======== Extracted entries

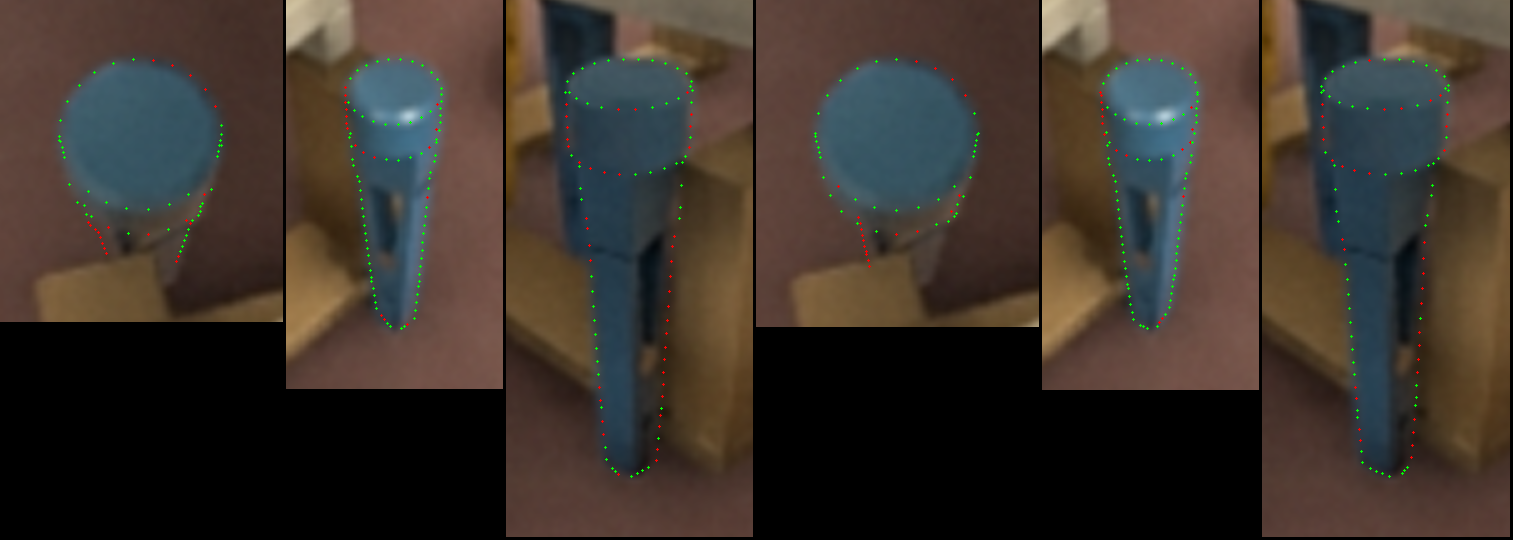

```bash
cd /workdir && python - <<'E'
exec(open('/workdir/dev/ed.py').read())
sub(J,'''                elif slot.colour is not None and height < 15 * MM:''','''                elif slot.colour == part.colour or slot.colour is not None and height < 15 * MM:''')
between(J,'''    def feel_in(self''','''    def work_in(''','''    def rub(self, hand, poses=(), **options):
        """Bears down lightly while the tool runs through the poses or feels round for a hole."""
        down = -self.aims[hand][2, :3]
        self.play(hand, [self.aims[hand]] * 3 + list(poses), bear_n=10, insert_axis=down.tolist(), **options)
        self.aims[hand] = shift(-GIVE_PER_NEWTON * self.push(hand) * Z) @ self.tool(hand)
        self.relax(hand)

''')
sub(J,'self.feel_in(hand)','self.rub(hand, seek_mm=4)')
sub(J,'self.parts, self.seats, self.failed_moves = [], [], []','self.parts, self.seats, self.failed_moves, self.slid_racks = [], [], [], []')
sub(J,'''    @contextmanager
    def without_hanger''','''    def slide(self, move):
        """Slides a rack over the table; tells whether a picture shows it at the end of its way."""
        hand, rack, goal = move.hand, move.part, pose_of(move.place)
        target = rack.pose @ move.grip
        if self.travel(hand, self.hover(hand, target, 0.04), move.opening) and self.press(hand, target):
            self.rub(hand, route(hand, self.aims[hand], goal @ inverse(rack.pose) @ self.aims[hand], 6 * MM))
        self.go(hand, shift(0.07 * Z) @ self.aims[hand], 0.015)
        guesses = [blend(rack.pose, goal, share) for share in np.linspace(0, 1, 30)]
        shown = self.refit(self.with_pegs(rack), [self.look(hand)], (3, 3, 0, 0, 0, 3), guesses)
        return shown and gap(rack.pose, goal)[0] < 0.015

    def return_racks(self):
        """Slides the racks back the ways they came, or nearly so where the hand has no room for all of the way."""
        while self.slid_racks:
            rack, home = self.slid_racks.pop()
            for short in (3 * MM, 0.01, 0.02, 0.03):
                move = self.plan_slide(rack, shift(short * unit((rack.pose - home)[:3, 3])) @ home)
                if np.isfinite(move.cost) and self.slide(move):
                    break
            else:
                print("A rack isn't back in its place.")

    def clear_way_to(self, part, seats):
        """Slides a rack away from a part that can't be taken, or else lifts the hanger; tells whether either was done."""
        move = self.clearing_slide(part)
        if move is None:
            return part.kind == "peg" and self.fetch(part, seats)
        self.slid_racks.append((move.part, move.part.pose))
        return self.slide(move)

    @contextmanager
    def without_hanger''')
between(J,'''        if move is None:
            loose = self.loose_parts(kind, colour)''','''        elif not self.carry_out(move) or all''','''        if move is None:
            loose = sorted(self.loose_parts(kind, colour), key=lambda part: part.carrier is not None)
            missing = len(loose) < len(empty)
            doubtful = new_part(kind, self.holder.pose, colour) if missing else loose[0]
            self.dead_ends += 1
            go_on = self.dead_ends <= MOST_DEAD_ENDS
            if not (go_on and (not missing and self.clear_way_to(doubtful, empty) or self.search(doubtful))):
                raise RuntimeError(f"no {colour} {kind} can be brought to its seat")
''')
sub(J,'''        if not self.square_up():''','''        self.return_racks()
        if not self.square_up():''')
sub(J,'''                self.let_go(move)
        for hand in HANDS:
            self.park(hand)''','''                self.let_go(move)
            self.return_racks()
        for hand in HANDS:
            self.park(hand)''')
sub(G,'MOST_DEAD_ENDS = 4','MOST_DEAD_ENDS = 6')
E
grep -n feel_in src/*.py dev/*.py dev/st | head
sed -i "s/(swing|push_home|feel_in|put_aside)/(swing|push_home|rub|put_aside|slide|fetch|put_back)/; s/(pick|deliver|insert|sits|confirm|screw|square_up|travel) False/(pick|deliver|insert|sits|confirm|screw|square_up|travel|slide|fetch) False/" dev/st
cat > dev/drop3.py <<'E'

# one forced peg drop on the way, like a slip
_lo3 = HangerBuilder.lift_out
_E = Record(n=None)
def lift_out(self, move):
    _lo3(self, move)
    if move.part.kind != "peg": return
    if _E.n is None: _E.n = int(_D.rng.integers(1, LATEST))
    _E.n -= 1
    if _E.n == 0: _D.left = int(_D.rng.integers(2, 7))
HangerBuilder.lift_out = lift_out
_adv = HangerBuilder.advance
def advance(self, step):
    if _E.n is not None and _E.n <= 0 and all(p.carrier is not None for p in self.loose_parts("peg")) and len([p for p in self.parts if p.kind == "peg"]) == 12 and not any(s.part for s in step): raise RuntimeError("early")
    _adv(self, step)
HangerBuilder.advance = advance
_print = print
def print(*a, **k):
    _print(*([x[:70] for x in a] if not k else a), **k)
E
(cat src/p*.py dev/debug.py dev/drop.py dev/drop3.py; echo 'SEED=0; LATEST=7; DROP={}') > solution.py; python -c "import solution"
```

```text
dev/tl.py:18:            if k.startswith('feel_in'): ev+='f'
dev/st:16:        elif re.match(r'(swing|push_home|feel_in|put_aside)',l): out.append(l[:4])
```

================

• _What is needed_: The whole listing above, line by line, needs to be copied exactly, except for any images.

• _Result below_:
```bash
cd /workdir && python - <<'E'
exec(open('/workdir/dev/ed.py').read())
sub(J,'''                elif slot.colour is not None and height < 15 * MM:''','''                elif slot.colour == part.colour or slot.colour is not None and height < 15 * MM:''')
between(J,'''    def feel_in(self''','''    def work_in(''','''    def rub(self, hand, poses=(), **options):
        """Bears down lightly while the tool runs through the poses or feels round for a hole."""
        down = -self.aims[hand][2, :3]
        self.play(hand, [self.aims[hand]] * 3 + list(poses), bear_n=10, insert_axis=down.tolist(), **options)
        self.aims[hand] = shift(-GIVE_PER_NEWTON * self.push(hand) * Z) @ self.tool(hand)
        self.relax(hand)

''')
sub(J,'self.feel_in(hand)','self.rub(hand, seek_mm=4)')
sub(J,'self.parts, self.seats, self.failed_moves = [], [], []','self.parts, self.seats, self.failed_moves, self.slid_racks = [], [], [], []')
sub(J,'''    @contextmanager
    def without_hanger''','''    def slide(self, move):
        """Slides a rack over the table; tells whether a picture shows it at the end of its way."""
        hand, rack, goal = move.hand, move.part, pose_of(move.place)
        target = rack.pose @ move.grip
        if self.travel(hand, self.hover(hand, target, 0.04), move.opening) and self.press(hand, target):
            self.rub(hand, route(hand, self.aims[hand], goal @ inverse(rack.pose) @ self.aims[hand], 6 * MM))
        self.go(hand, shift(0.07 * Z) @ self.aims[hand], 0.015)
        guesses = [blend(rack.pose, goal, share) for share in np.linspace(0, 1, 30)]
        shown = self.refit(self.with_pegs(rack), [self.look(hand)], (3, 3, 0, 0, 0, 3), guesses)
        return shown and gap(rack.pose, goal)[0] < 0.015

    def return_racks(self):
        """Slides the racks back the ways they came, or nearly so where the hand has no room for all of the way."""
        while self.slid_racks:
            rack, home = self.slid_racks.pop()
            for short in (3 * MM, 0.01, 0.02, 0.03):
                move = self.plan_slide(rack, shift(short * unit((rack.pose - home)[:3, 3])) @ home)
                if np.isfinite(move.cost) and self.slide(move):
                    break
            else:
                print("A rack isn't back in its place.")

    def clear_way_to(self, part, seats):
        """Slides a rack away from a part that can't be taken, or else lifts the hanger; tells whether either was done."""
        move = self.clearing_slide(part)
        if move is None:
            return part.kind == "peg" and self.fetch(part, seats)
        self.slid_racks.append((move.part, move.part.pose))
        return self.slide(move)

    @contextmanager
    def without_hanger''')
between(J,'''        if move is None:
            loose = self.loose_parts(kind, colour)''','''        elif not self.carry_out(move) or all''','''        if move is None:
            loose = sorted(self.loose_parts(kind, colour), key=lambda part: part.carrier is not None)
            missing = len(loose) < len(empty)
            doubtful = new_part(kind, self.holder.pose, colour) if missing else loose[0]
            self.dead_ends += 1
            go_on = self.dead_ends <= MOST_DEAD_ENDS
            if not (go_on and (not missing and self.clear_way_to(doubtful, empty) or self.search(doubtful))):
                raise RuntimeError(f"no {colour} {kind} can be brought to its seat")
''')
sub(J,'''        if not self.square_up():''','''        self.return_racks()
        if not self.square_up():''')
sub(J,'''                self.let_go(move)
        for hand in HANDS:
            self.park(hand)''','''                self.let_go(move)
            self.return_racks()
        for hand in HANDS:
            self.park(hand)''')
sub(G,'MOST_DEAD_ENDS = 4','MOST_DEAD_ENDS = 6')
E
grep -n feel_in src/*.py dev/*.py dev/st | head
sed -i "s/(swing|push_home|feel_in|put_aside)/(swing|push_home|rub|put_aside|slide|fetch|put_back)/; s/(pick|deliver|insert|sits|confirm|screw|square_up|travel) False/(pick|deliver|insert|sits|confirm|screw|square_up|travel|slide|fetch) False/" dev/st
cat > dev/drop3.py <<'E'

# one forced peg drop on the way, like a slip
_lo3 = HangerBuilder.lift_out
_E = Record(n=None)
def lift_out(self, move):
    _lo3(self, move)
    if move.part.kind != "peg": return
    if _E.n is None: _E.n = int(_D.rng.integers(1, LATEST))
    _E.n -= 1
    if _E.n == 0: _D.left = int(_D.rng.integers(2, 7))
HangerBuilder.lift_out = lift_out
_adv = HangerBuilder.advance
def advance(self, step):
    if _E.n is not None and _E.n <= 0 and all(p.carrier is not None for p in self.loose_parts("peg")) and len([p for p in self.parts if p.kind == "peg"]) == 12 and not any(s.part for s in step): raise RuntimeError("early")
    _adv(self, step)
HangerBuilder.advance = advance
_print = print
def print(*a, **k):
    _print(*([x[:70] for x in a] if not k else a), **k)
E
(cat src/p*.py dev/debug.py dev/drop.py dev/drop3.py; echo 'SEED=0; LATEST=7; DROP={}') > solution.py; python -c "import solution"
```

```text
dev/tl.py:18:            if k.startswith('feel_in'): ev+='f'
dev/st:16:        elif re.match(r'(swing|push_home|feel_in|put_aside)',l): out.append(l[:4])
```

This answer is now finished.